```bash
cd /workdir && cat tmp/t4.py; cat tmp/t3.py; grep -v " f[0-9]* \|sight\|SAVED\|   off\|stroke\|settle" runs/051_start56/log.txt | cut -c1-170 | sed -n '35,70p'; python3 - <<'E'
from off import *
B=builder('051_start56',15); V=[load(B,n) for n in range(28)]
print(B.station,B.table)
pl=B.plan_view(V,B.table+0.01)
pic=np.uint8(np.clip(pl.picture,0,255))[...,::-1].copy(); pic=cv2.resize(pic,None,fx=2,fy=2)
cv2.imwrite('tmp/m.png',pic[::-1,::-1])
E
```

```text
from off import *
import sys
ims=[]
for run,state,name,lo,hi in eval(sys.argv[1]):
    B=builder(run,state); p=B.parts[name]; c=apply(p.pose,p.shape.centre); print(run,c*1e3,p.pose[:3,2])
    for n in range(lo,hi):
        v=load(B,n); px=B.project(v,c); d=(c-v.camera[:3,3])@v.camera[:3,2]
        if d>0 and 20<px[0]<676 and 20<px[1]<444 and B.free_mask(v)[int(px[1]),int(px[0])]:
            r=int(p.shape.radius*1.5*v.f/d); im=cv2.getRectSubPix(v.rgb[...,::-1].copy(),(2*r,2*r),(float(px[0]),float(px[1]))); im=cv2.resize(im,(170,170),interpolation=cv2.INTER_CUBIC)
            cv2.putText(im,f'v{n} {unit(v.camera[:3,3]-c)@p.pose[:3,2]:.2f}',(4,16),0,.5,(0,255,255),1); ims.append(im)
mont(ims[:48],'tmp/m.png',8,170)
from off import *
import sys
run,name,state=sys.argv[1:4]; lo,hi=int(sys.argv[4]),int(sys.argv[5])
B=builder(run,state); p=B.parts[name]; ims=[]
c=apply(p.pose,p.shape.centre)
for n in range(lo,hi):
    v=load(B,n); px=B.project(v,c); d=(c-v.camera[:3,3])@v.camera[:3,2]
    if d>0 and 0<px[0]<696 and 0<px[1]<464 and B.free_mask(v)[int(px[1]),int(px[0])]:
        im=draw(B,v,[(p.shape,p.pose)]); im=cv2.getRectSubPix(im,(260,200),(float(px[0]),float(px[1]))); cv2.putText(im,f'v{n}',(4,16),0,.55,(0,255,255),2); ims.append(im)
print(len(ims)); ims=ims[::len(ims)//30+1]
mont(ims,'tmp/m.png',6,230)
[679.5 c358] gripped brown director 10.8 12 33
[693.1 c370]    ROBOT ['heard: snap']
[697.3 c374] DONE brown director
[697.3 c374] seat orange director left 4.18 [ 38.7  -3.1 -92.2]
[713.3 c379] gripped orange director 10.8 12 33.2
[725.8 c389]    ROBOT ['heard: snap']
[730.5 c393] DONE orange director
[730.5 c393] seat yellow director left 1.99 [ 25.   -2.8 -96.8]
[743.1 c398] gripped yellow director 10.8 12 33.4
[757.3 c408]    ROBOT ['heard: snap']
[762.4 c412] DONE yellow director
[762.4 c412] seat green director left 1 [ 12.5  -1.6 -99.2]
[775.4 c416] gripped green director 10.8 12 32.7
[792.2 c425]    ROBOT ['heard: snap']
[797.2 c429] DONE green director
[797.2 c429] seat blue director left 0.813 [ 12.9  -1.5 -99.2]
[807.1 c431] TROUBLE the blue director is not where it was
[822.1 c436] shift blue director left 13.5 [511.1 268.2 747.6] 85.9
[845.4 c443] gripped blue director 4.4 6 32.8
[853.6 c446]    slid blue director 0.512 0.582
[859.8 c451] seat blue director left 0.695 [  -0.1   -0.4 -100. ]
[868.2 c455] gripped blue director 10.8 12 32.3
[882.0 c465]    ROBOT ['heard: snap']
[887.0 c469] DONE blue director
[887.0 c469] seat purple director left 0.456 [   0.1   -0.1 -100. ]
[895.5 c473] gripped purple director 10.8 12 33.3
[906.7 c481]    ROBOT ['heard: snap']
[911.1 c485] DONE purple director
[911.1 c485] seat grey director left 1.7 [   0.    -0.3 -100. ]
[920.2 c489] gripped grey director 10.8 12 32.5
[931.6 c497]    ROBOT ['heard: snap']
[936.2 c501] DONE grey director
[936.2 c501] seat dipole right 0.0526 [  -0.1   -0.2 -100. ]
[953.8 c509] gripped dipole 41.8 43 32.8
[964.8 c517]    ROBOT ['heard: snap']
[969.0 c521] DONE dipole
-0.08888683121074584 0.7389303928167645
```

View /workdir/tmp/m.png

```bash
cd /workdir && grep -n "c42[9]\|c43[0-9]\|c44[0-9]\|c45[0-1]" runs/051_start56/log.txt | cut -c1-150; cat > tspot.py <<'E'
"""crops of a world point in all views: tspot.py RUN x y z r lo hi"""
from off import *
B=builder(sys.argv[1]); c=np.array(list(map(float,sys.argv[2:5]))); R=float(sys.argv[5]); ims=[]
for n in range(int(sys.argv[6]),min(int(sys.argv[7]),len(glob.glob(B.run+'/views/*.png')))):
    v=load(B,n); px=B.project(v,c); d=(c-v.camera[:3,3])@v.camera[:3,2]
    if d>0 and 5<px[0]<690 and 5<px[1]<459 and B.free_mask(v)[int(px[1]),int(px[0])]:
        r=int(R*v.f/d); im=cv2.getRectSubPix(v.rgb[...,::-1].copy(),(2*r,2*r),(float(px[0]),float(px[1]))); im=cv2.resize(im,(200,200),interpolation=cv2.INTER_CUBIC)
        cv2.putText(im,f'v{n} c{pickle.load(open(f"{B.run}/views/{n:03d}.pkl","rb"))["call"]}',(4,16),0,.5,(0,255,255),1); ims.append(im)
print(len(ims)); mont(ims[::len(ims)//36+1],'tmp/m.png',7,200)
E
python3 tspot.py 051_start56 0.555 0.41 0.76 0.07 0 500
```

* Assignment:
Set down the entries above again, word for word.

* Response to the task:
```bash
cd /workdir && cat tmp/t4.py; cat tmp/t3.py; grep -v " f[0-9]* \|sight\|SAVED\|   off\|stroke\|settle" runs/051_start56/log.txt | cut -c1-170 | sed -n '35,70p'; python3 - <<'E'
from off import *
B=builder('051_start56',15); V=[load(B,n) for n in range(28)]
print(B.station,B.table)
pl=B.plan_view(V,B.table+0.01)
pic=np.uint8(np.clip(pl.picture,0,255))[...,::-1].copy(); pic=cv2.resize(pic,None,fx=2,fy=2)
cv2.imwrite('tmp/m.png',pic[::-1,::-1])
E
```

```text
from off import *
import sys
ims=[]
for run,state,name,lo,hi in eval(sys.argv[1]):
    B=builder(run,state); p=B.parts[name]; c=apply(p.pose,p.shape.centre); print(run,c*1e3,p.pose[:3,2])
    for n in range(lo,hi):
        v=load(B,n); px=B.project(v,c); d=(c-v.camera[:3,3])@v.camera[:3,2]
        if d>0 and 20<px[0]<676 and 20<px[1]<444 and B.free_mask(v)[int(px[1]),int(px[0])]:
            r=int(p.shape.radius*1.5*v.f/d); im=cv2.getRectSubPix(v.rgb[...,::-1].copy(),(2*r,2*r),(float(px[0]),float(px[1]))); im=cv2.resize(im,(170,170),interpolation=cv2.INTER_CUBIC)
            cv2.putText(im,f'v{n} {unit(v.camera[:3,3]-c)@p.pose[:3,2]:.2f}',(4,16),0,.5,(0,255,255),1); ims.append(im)
mont(ims[:48],'tmp/m.png',8,170)
from off import *
import sys
run,name,state=sys.argv[1:4]; lo,hi=int(sys.argv[4]),int(sys.argv[5])
B=builder(run,state); p=B.parts[name]; ims=[]
c=apply(p.pose,p.shape.centre)
for n in range(lo,hi):
    v=load(B,n); px=B.project(v,c); d=(c-v.camera[:3,3])@v.camera[:3,2]
    if d>0 and 0<px[0]<696 and 0<px[1]<464 and B.free_mask(v)[int(px[1]),int(px[0])]:
        im=draw(B,v,[(p.shape,p.pose)]); im=cv2.getRectSubPix(im,(260,200),(float(px[0]),float(px[1]))); cv2.putText(im,f'v{n}',(4,16),0,.55,(0,255,255),2); ims.append(im)
print(len(ims)); ims=ims[::len(ims)//30+1]
mont(ims,'tmp/m.png',6,230)
[679.5 c358] gripped brown director 10.8 12 33
[693.1 c370]    ROBOT ['heard: snap']
[697.3 c374] DONE brown director
[697.3 c374] seat orange director left 4.18 [ 38.7  -3.1 -92.2]
[713.3 c379] gripped orange director 10.8 12 33.2
[725.8 c389]    ROBOT ['heard: snap']
[730.5 c393] DONE orange director
[730.5 c393] seat yellow director left 1.99 [ 25.   -2.8 -96.8]
[743.1 c398] gripped yellow director 10.8 12 33.4
[757.3 c408]    ROBOT ['heard: snap']
[762.4 c412] DONE yellow director
[762.4 c412] seat green director left 1 [ 12.5  -1.6 -99.2]
[775.4 c416] gripped green director 10.8 12 32.7
[792.2 c425]    ROBOT ['heard: snap']
[797.2 c429] DONE green director
[797.2 c429] seat blue director left 0.813 [ 12.9  -1.5 -99.2]
[807.1 c431] TROUBLE the blue director is not where it was
[822.1 c436] shift blue director left 13.5 [511.1 268.2 747.6] 85.9
[845.4 c443] gripped blue director 4.4 6 32.8
[853.6 c446]    slid blue director 0.512 0.582
[859.8 c451] seat blue director left 0.695 [  -0.1   -0.4 -100. ]
[868.2 c455] gripped blue director 10.8 12 32.3
[882.0 c465]    ROBOT ['heard: snap']
[887.0 c469] DONE blue director
[887.0 c469] seat purple director left 0.456 [   0.1   -0.1 -100. ]
[895.5 c473] gripped purple director 10.8 12 33.3
[906.7 c481]    ROBOT ['heard: snap']
[911.1 c485] DONE purple director
[911.1 c485] seat grey director left 1.7 [   0.    -0.3 -100. ]
[920.2 c489] gripped grey director 10.8 12 32.5
[931.6 c497]    ROBOT ['heard: snap']
[936.2 c501] DONE grey director
[936.2 c501] seat dipole right 0.0526 [  -0.1   -0.2 -100. ]
[953.8 c509] gripped dipole 41.8 43 32.8
[964.8 c517]    ROBOT ['heard: snap']
[969.0 c521] DONE dipole
-0.08888683121074584 0.7389303928167645
```

View /workdir/tmp/m.png

```bash
cd /workdir && grep -n "c42[9]\|c43[0-9]\|c44[0-9]\|c45[0-1]" runs/051_start56/log.txt | cut -c1-150; cat > tspot.py <<'E'
"""crops of a world point in all views: tspot.py RUN x y z r lo hi"""
from off import *
B=builder(sys.argv[1]); c=np.array(list(map(float,sys.argv[2:5]))); R=float(sys.argv[5]); ims=[]
for n in range(int(sys.argv[6]),min(int(sys.argv[7]),len(glob.glob(B.run+'/views/*.png')))):
    v=load(B,n); px=B.project(v,c); d=(c-v.camera[:3,3])@v.camera[:3,2]
    if d>0 and 5<px[0]<690 and 5<px[1]<459 and B.free_mask(v)[int(px[1]),int(px[0])]:
        r=int(R*v.f/d); im=cv2.getRectSubPix(v.rgb[...,::-1].copy(),(2*r,2*r),(float(px[0]),float(px[1]))); im=cv2.resize(im,(200,200),interpolation=cv2.INTER_CUBIC)
        cv2.putText(im,f'v{n} c{pickle.load(open(f"{B.run}/views/{n:03d}.pkl","rb"))["call"]}',(4,16),0,.5,(0,255,255),1); ims.append(im)
print(len(ims)); mont(ims[::len(ims)//36+1],'tmp/m.png',7,200)
E
python3 tspot.py 051_start56 0.555 0.41 0.76 0.07 0 500
```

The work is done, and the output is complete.